Not surprisingly, the whole thing became a bestselling book and now this movie. Except that the movie seems to have left out some of the more juicy and entertaining details. Not the ghosts, the bodies allegedly stuffed in the walls, or the alleged séances that may or may not have taken place as a regular bit of funeral home business. That's all in there somewhere, I think, I may have blacked out briefly. 

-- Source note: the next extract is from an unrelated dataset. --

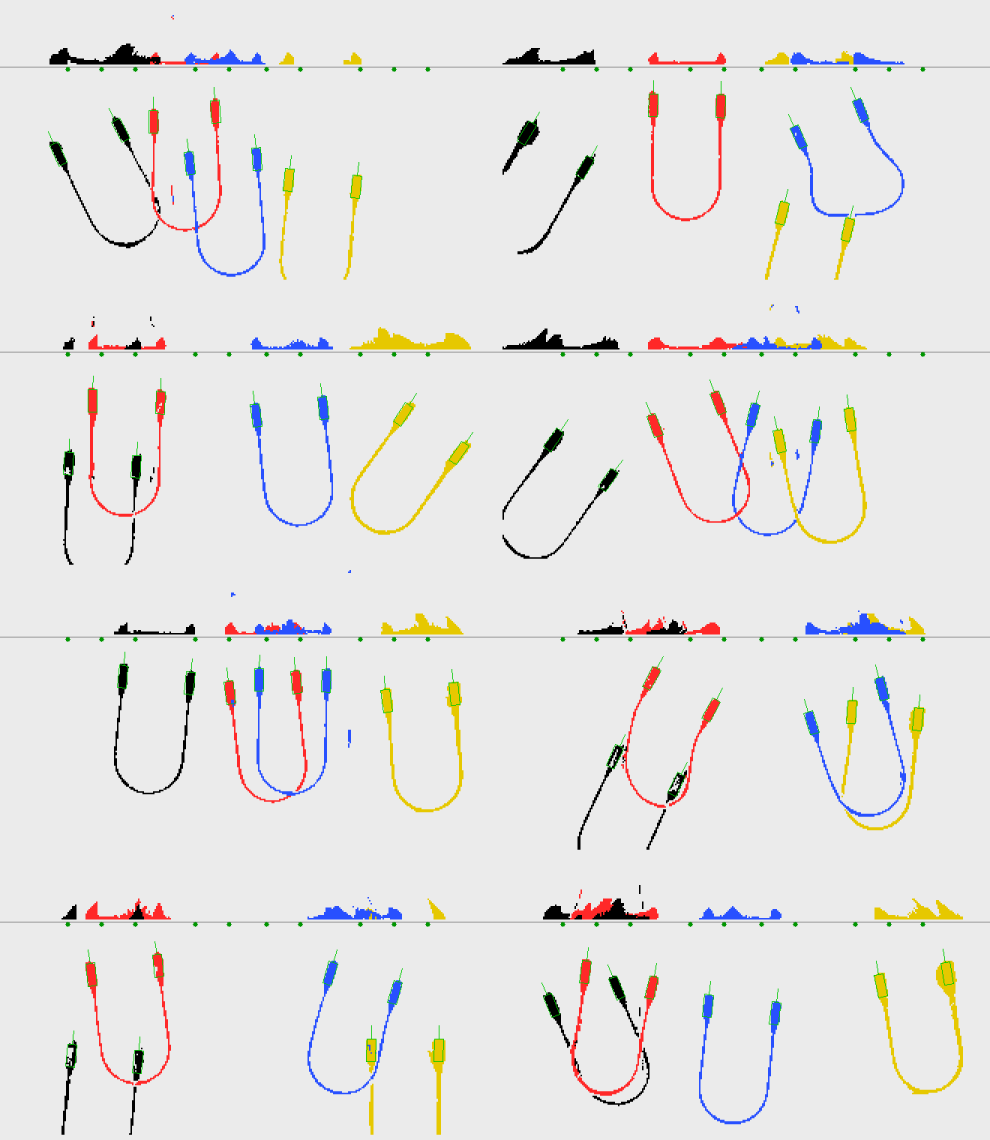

No. It's the part where Al and Carmen cop to having been raped by apparitions repeatedly over the TWO YEARS they lived in this house. Disturbing on so many levels? Yes, but definitely not boring. This detail was dropped from the movie either in a nod to good taste (Booo) or because writing this detail into the movie would take more effort than the writers were willing to put into it. 

Or, even more likely, it was a commerce over creepiness decision. The film is more bankable as a PG 13 feature not featuring ghostly forced sex. I'm not sure what this says about me but I cannot honestly tell you whether I preferred the boredom or the creeptastic, ungodly alternative left out of the final film. I guess we'll never know. The Haunting in Connecticut is what it is, an utterly mind numbing bore.